QVC Group, Inc. — Representation of QVC Group, Inc. and its debtor affiliates (QVC) in their Chapter 11 cases in the U.S. Bankruptcy Court for the Southern District of Texas. QVC is a leading global live shopping and video commerce company, operating a portfolio of highly recognized brands, including QVC, HSN and Cornerstone. QVC commenced Chapter 11 to implement a comprehensive balance sheet restructuring transaction designed to reduce over $5 billion of its more than $8 billion in total liabilities and position the business for long-term growth. The transaction is supported by a broad consensus across the company’s key stakeholders and is anchored by a comprehensive intercompany settlement that simplifies a complex organizational structure, resolves intercompany claims and facilitates a value-maximizing restructuring. The cases are expected to result in a significantly deleveraged capital structure and enhanced financial flexibility to support QVC continued digital and omnichannel evolution.

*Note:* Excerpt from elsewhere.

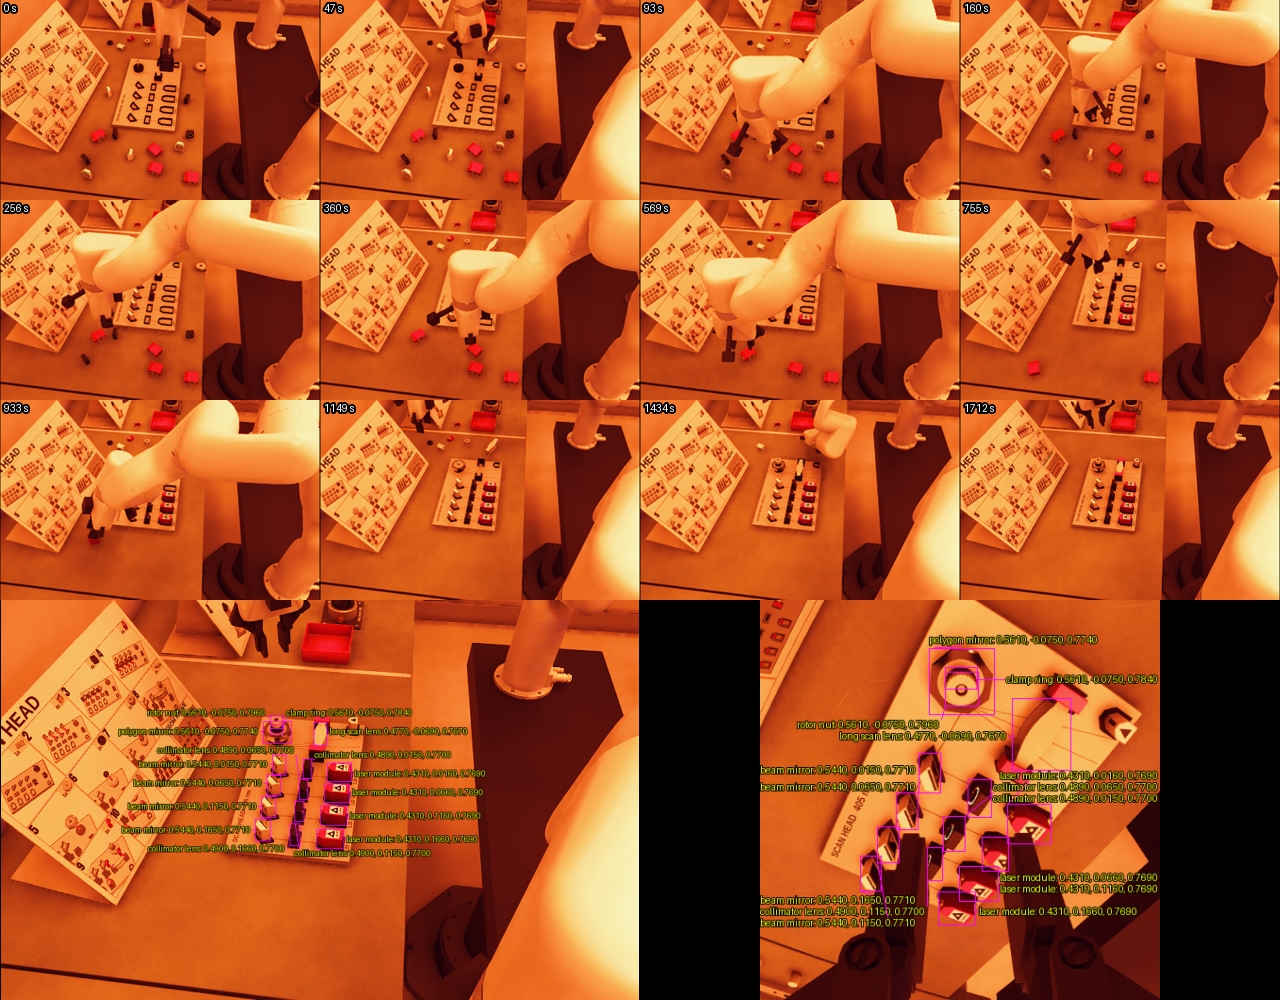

Anthology, Inc. — Representation of Anthology, Inc. and 26 of its affiliates (Anthology) in their prearranged Chapter 11 cases in the United States Bankruptcy Court for the Southern District of Texas. Anthology is a leading provider of education technology, serving academic institutions, businesses and governments in more than eighty countries. Anthology entered Chapter 11 with the support of their prepetition lenders following an extensive prepetition marketing process for Anthology’s assets, which culminated in the execution of two asset purchase agreements with stalking horse bidders for the sale of three of Anthology’s four business segments. The prepetition lenders serving as the DIP lenders also entered into a restructuring support agreement with Anthology which provides, among other things, the funding of an approximately $100 million debtor-in-possession financing facility consisting of $50 million of new money and a $50 million “roll-up” of prepetition debt and a reorganization transaction effectuated through a Chapter 11 plan around Anthology’s remaining business segment.
Zips Car Wash, LLC — Representation of Zips Car Wash, LLC and certain of its affiliates in their prearranged Chapter 11 cases in the U.S Bankruptcy Court for the Northern District of Texas. Zips is one of the largest privately held car wash operators in the United States, with more than 260 locations across 23 states. Zips entered Chapter 11 to implement a pre-negotiated restructuring plan supported by 100% of its lenders, who hold over $650 million in debt obligations. Through the restructuring, Zips will eliminate $280 million of funded debt, shed hundreds of millions of dollars in lease liabilities and obtain $30 million in new money financing to fund the reorganized business.
Thrasio — Representation of Thrasio Holdings, Inc. and 240 of its affiliates in their prearranged Chapter 11 cases in the U.S. Bankruptcy Court for the District of New Jersey. Thrasio is the largest aggregator of Amazon brands in the world. Thrasio entered Chapter 11 with a restructuring support agreement widely supported by its lenders, and, upon exit from Chapter 11, comprehensively restructured over $3 billion of funded debt and preferred equity obligations and injected $90 million of new money financing into the go-forward business.
Rite Aid Corporation — Representation of Rite Aid Corporation (Rite Aid) and 119 of its affiliates in their Chapter 11 cases in the U.S. Bankruptcy Court for the District of New Jersey. Rite Aid entered its Chapter 11 cases with $3.45 billion in debtor-in possession financing. Following months of negotiations including court-ordered mediation with all of Rite Aid’s key stakeholders, as well as several bet-the-company disputes and obtaining an additional $75 million in debtor-in-possession financing later in the cases, Rite Aid was able to delever its balance sheet by approximately $2 billion through a recapitalization transaction with its senior secured noteholders and resolve more than $2.5 billion in pending and threatened litigation. Rite Aid emerged from Chapter 11 on August 30, 2024 with $2.975 billion in committed exit financing, a new go-forward supply contract with McKesson (Rite Aid’s largest vendor and the provider of 98% of Rite Aid’s just-in-time prescriptions), settlement agreements or controlled substance injunctive terms with the Department of Justice and 15 states in which Rite Aid conducts business, and a leaner, more efficient real estate footprint.